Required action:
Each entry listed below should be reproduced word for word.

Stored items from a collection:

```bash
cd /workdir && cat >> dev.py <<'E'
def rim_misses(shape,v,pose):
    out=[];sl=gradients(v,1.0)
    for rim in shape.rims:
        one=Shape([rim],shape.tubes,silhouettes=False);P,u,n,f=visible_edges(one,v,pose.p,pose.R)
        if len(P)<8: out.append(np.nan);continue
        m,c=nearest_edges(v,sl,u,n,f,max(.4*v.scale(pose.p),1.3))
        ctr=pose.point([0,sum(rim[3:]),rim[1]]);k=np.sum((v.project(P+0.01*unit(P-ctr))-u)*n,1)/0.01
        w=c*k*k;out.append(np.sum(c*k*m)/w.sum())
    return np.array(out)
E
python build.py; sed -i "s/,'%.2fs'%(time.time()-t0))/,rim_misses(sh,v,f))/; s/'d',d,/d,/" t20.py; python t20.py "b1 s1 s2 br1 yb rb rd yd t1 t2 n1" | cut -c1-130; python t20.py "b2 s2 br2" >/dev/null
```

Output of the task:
```bash
cd /workdir && cat >> dev.py <<'E'
def rim_misses(shape,v,pose):
    out=[];sl=gradients(v,1.0)
    for rim in shape.rims:
        one=Shape([rim],shape.tubes,silhouettes=False);P,u,n,f=visible_edges(one,v,pose.p,pose.R)
        if len(P)<8: out.append(np.nan);continue
        m,c=nearest_edges(v,sl,u,n,f,max(.4*v.scale(pose.p),1.3))
        ctr=pose.point([0,sum(rim[3:]),rim[1]]);k=np.sum((v.project(P+0.01*unit(P-ctr))-u)*n,1)/0.01
        w=c*k*k;out.append(np.sum(c*k*m)/w.sum())
    return np.array(out)
E
python build.py; sed -i "s/,'%.2fs'%(time.time()-t0))/,rim_misses(sh,v,f))/; s/'d',d,/d,/" t20.py; python t20.py "b1 s1 s2 br1 yb rb rd yd t1 t2 n1" | cut -c1-130; python t20.py "b2 s2 br2" >/dev/null
```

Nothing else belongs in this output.